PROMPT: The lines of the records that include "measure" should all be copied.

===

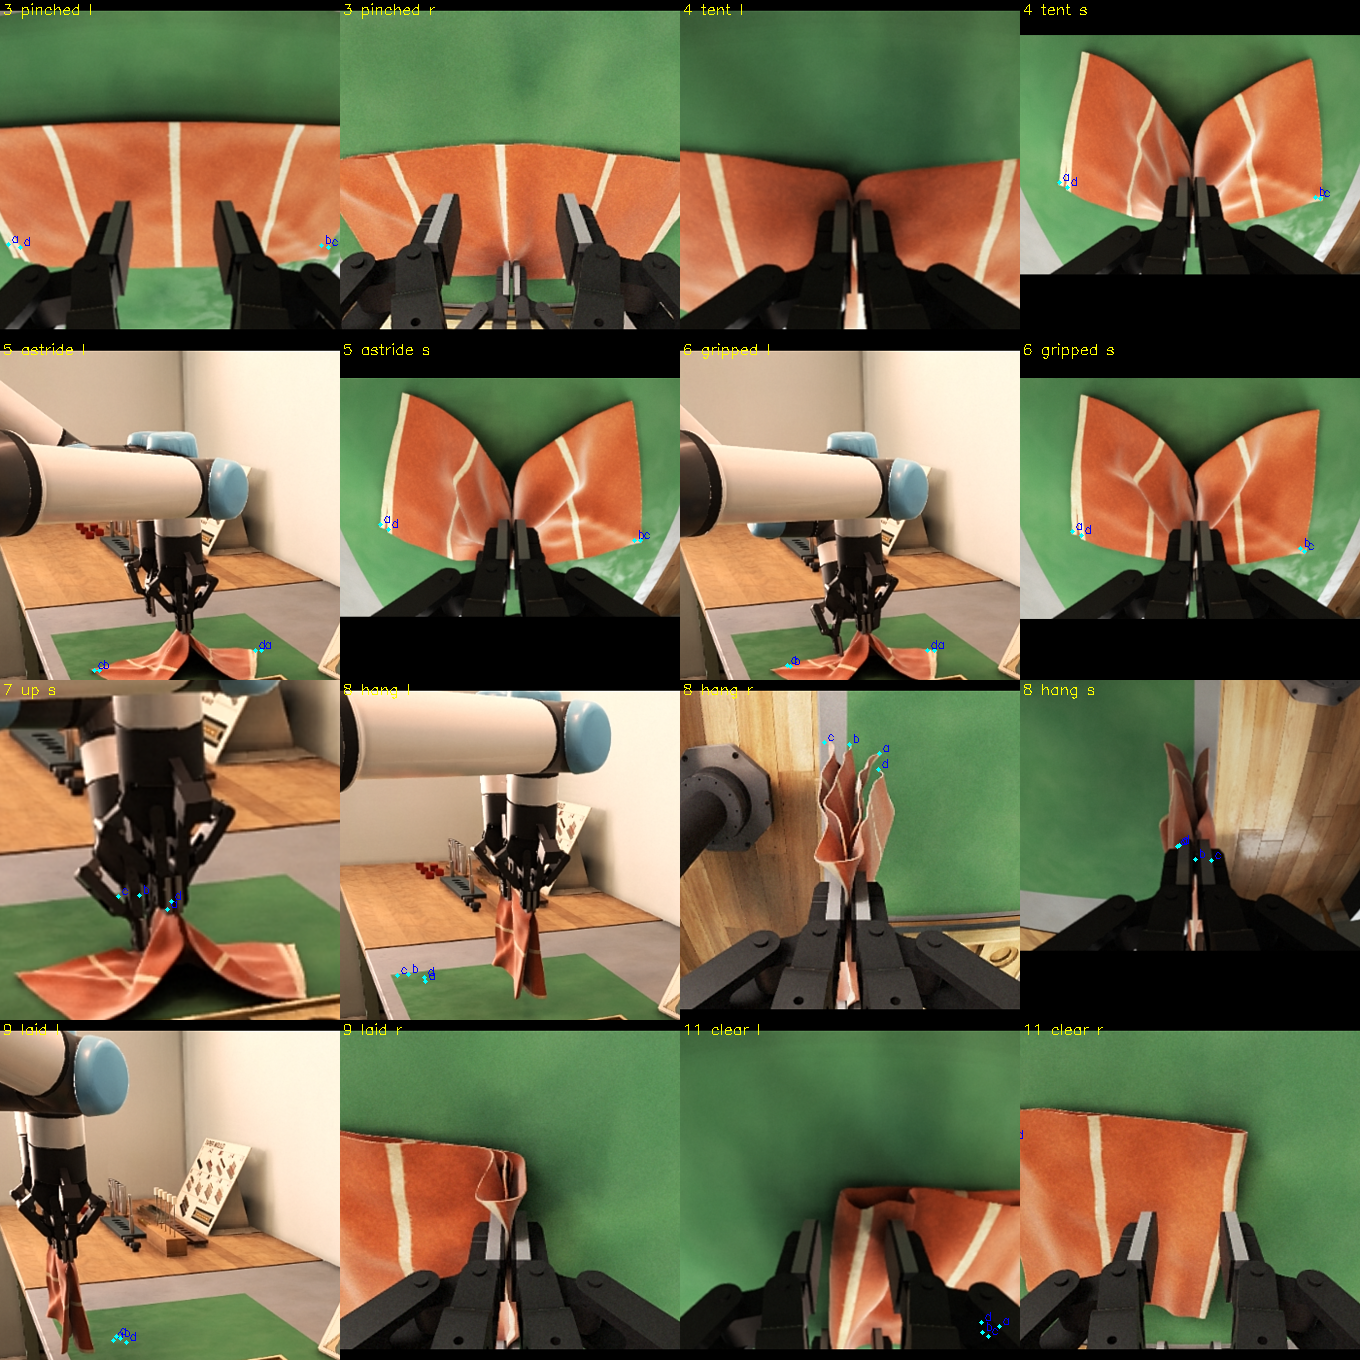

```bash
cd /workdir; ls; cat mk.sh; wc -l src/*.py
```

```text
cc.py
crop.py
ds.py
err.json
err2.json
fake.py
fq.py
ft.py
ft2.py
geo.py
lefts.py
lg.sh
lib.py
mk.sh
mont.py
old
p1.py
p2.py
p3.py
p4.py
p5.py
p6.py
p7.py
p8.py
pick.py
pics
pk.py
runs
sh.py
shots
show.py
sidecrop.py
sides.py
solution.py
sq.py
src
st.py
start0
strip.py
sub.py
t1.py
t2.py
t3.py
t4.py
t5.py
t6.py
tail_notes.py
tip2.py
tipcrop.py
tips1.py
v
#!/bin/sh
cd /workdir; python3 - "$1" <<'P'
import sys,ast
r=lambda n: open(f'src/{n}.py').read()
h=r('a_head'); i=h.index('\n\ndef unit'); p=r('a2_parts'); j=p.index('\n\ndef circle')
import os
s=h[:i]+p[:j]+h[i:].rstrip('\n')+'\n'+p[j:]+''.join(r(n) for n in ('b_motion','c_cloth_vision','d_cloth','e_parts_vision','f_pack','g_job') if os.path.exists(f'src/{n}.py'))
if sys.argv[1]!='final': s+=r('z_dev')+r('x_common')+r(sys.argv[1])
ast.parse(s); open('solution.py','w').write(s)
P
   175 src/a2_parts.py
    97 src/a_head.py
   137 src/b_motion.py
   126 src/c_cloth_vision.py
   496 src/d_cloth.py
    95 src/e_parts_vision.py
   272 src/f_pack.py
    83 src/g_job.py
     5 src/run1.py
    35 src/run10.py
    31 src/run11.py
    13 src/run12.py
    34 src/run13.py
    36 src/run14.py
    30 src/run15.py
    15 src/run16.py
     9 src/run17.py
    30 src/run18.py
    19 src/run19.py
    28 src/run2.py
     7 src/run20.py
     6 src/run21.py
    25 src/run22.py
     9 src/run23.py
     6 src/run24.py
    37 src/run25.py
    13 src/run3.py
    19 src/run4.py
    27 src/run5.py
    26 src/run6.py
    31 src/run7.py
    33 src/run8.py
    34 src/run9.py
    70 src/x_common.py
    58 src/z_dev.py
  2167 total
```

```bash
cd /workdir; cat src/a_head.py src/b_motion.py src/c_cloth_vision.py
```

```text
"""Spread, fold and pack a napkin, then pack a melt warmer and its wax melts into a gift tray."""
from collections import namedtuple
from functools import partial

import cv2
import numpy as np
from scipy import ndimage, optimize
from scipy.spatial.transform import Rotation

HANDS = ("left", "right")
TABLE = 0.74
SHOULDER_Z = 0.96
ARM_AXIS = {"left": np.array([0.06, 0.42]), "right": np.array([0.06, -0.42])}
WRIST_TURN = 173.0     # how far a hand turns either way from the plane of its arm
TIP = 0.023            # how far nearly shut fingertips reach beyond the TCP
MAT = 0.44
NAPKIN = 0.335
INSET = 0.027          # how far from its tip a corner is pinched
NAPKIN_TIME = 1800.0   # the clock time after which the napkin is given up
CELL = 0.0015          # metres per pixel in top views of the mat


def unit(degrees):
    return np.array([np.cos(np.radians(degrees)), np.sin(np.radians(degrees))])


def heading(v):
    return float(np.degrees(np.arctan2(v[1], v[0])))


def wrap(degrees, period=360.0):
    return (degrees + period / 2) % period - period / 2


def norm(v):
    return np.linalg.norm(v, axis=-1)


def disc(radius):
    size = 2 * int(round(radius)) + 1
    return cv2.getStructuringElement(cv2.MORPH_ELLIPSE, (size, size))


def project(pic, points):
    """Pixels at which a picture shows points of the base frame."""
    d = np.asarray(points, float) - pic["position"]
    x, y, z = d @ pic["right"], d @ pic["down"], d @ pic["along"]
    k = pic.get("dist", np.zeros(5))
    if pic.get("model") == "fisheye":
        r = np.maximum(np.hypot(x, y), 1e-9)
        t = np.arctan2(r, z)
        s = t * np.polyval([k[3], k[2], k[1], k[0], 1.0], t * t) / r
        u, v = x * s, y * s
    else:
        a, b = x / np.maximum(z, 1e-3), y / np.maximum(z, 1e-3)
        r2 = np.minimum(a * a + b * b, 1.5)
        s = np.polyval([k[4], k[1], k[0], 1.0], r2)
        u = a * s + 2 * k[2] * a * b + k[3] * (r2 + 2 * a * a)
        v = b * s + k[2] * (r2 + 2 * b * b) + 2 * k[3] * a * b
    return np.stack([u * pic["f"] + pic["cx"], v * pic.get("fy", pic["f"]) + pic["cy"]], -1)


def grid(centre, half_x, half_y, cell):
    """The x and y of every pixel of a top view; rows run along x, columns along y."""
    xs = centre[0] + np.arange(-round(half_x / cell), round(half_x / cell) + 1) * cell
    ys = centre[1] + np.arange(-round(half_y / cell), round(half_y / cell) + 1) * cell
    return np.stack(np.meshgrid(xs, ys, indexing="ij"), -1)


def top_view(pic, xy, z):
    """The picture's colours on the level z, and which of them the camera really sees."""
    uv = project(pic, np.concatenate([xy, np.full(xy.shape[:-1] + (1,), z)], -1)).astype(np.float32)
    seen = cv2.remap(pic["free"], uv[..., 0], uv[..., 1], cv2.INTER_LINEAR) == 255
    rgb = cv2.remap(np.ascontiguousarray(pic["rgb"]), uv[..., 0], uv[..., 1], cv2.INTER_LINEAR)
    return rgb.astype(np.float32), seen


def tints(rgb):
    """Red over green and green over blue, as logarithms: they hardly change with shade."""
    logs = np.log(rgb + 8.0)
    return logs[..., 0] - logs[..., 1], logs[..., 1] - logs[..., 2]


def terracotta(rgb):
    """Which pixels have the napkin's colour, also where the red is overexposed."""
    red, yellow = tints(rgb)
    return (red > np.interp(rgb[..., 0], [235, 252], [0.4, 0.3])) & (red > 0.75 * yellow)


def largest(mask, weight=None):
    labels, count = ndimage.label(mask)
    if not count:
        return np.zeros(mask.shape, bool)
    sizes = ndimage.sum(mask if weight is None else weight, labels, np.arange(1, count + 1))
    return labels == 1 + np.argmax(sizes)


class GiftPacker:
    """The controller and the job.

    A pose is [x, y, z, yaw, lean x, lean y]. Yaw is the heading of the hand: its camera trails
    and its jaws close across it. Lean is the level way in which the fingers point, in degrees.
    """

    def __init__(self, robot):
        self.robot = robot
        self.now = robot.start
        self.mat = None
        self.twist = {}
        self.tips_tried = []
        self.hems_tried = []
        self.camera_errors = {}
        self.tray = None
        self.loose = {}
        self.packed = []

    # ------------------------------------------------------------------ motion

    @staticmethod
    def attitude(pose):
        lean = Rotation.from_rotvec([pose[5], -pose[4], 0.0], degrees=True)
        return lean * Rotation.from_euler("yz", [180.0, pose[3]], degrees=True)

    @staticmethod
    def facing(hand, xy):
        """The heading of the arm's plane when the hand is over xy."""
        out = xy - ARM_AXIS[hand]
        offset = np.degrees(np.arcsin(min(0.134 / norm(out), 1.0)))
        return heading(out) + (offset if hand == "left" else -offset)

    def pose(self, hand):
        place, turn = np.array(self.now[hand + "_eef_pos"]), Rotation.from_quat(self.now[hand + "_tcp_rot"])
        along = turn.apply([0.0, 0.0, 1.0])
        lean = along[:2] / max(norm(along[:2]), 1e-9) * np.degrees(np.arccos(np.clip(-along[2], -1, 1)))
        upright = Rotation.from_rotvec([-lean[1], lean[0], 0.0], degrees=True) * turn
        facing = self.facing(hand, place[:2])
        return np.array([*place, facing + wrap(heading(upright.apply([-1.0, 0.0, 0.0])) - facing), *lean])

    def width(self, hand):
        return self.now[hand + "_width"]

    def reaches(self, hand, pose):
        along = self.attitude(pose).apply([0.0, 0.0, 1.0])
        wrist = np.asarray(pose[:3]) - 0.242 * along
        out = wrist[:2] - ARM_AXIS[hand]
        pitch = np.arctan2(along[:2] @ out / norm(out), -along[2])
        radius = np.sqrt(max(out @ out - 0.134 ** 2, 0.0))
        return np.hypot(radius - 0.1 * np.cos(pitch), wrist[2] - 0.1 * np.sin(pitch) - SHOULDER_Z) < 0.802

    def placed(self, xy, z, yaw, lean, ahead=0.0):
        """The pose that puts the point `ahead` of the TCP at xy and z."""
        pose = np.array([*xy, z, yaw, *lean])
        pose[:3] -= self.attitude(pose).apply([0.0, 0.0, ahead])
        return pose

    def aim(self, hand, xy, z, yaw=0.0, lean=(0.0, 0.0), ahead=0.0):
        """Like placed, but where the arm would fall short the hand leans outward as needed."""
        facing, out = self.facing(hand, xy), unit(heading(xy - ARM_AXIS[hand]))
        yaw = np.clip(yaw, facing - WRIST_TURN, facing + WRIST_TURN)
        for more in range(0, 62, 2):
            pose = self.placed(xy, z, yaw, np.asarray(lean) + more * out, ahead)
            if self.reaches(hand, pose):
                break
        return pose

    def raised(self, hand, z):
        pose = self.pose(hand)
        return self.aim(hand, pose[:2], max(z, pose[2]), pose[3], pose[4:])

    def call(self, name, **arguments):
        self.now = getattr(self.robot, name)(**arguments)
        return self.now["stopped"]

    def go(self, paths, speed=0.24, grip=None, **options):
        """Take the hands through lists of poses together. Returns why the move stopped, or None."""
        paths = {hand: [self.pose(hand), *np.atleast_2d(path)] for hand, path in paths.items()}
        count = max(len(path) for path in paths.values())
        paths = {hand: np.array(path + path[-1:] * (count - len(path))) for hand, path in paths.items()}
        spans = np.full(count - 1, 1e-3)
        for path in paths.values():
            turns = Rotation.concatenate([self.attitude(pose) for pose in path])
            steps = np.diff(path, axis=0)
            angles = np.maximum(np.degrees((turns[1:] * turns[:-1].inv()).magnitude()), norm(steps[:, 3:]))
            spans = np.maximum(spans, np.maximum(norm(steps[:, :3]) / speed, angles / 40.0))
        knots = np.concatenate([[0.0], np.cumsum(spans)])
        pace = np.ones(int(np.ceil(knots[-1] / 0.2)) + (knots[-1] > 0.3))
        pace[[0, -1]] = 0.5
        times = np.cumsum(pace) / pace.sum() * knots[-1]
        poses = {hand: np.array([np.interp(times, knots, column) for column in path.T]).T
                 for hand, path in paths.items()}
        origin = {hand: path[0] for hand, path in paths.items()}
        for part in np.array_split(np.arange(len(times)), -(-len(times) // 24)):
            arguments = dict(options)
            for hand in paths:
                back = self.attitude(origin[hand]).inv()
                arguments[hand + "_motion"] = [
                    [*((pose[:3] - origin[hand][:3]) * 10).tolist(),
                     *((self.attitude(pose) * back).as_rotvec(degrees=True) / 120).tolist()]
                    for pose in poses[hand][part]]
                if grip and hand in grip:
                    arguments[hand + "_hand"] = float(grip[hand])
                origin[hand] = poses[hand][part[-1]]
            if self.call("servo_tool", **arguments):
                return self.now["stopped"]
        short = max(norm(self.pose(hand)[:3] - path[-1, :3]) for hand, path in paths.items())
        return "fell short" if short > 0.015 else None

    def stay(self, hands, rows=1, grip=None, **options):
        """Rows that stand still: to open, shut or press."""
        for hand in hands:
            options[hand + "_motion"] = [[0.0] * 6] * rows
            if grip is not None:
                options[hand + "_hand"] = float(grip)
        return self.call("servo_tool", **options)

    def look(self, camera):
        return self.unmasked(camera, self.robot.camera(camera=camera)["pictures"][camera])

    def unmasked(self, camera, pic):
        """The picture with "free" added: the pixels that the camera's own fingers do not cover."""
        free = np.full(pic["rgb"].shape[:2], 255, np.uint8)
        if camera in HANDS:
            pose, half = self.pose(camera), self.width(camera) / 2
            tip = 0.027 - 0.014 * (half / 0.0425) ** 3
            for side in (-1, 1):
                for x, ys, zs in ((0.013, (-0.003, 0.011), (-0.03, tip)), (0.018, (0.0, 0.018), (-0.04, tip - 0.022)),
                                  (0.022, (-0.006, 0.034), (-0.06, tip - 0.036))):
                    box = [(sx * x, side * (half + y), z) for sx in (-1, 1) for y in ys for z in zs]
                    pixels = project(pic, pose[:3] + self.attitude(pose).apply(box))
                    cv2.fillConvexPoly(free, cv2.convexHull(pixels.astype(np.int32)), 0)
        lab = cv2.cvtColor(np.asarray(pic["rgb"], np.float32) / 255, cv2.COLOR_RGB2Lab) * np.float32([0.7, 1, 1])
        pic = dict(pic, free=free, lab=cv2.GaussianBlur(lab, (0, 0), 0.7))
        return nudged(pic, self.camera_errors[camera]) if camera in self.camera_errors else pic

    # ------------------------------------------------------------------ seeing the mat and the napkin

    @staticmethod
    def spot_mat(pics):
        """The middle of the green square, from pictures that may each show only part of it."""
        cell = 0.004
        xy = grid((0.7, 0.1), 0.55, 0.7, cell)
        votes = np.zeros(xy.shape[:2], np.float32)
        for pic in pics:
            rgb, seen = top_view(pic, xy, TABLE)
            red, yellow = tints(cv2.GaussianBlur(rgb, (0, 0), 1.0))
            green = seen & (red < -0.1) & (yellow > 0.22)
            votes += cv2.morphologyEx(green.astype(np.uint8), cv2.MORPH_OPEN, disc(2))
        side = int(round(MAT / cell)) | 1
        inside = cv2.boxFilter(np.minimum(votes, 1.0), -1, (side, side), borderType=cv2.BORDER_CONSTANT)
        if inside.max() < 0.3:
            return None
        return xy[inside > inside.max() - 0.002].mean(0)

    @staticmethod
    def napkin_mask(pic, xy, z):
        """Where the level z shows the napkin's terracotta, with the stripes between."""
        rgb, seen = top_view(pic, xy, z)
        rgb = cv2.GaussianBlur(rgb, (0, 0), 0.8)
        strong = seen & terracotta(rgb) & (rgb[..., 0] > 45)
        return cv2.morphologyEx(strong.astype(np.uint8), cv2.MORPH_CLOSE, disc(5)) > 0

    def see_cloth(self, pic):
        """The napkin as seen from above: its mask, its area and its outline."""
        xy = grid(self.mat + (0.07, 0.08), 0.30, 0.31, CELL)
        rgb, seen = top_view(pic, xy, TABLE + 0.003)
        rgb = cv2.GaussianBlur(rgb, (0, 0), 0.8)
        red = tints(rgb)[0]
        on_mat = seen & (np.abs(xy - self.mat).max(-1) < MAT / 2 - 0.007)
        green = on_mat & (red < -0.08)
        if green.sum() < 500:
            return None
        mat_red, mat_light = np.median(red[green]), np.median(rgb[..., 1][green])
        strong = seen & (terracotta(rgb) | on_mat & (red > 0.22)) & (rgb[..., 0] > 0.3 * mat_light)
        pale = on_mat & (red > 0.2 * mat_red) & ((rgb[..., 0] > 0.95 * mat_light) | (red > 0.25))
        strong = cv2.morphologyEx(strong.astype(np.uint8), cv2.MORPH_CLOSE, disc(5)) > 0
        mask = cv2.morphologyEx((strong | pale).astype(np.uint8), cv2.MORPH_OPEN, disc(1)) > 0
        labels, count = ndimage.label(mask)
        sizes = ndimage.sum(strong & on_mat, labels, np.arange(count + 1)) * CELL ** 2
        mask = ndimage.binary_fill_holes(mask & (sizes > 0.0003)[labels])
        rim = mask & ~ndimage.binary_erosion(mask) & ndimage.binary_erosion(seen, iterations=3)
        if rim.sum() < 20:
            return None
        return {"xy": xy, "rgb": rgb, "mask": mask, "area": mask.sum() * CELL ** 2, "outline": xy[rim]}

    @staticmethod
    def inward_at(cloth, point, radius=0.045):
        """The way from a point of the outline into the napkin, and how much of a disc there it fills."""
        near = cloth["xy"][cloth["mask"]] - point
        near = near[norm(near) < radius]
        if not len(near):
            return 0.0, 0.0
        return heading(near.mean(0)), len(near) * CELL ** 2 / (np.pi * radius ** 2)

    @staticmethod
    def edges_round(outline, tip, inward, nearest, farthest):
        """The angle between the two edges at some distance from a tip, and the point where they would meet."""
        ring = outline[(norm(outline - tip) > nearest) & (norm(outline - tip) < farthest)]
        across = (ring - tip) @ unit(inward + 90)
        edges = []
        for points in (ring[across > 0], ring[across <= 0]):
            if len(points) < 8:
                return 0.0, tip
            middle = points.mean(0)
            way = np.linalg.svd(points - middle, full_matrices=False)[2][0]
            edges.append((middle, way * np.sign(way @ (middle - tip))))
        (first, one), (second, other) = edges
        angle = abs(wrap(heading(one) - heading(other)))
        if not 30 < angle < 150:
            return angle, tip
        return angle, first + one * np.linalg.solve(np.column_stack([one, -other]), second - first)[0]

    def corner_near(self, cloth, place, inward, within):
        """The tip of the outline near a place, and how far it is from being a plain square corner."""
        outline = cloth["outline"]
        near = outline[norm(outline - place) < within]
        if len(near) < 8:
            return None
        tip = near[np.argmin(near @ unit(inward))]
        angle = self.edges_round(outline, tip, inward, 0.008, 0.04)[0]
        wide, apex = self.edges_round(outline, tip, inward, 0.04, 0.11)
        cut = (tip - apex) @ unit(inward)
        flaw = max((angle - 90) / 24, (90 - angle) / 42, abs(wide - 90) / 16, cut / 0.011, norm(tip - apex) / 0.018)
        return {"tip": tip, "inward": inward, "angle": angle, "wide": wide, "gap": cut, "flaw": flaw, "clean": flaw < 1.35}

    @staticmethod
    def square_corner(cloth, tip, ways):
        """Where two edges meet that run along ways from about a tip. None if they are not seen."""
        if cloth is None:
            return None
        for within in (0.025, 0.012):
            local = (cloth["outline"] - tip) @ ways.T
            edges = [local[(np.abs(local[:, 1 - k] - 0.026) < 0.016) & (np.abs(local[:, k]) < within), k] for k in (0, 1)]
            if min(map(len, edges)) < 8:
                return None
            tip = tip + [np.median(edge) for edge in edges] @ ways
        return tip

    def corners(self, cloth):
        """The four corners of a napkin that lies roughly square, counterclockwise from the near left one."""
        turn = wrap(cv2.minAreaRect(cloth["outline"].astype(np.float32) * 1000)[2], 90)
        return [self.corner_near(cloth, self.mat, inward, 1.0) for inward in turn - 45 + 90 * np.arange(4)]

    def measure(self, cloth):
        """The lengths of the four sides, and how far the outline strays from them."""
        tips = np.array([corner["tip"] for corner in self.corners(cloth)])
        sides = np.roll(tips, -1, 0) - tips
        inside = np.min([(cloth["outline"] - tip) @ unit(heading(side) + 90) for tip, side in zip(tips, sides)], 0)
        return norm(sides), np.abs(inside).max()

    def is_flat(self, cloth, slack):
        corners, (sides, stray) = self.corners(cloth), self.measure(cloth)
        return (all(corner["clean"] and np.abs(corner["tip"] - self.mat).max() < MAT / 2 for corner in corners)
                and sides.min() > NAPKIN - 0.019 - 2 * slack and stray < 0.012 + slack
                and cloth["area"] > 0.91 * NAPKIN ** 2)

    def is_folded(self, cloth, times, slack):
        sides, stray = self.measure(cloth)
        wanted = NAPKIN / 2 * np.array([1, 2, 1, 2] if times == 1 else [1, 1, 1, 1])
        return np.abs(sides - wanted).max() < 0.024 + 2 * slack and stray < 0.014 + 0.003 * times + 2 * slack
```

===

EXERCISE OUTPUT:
    def measure(self, cloth):
        corners, (sides, stray) = self.corners(cloth), self.measure(cloth)
        sides, stray = self.measure(cloth)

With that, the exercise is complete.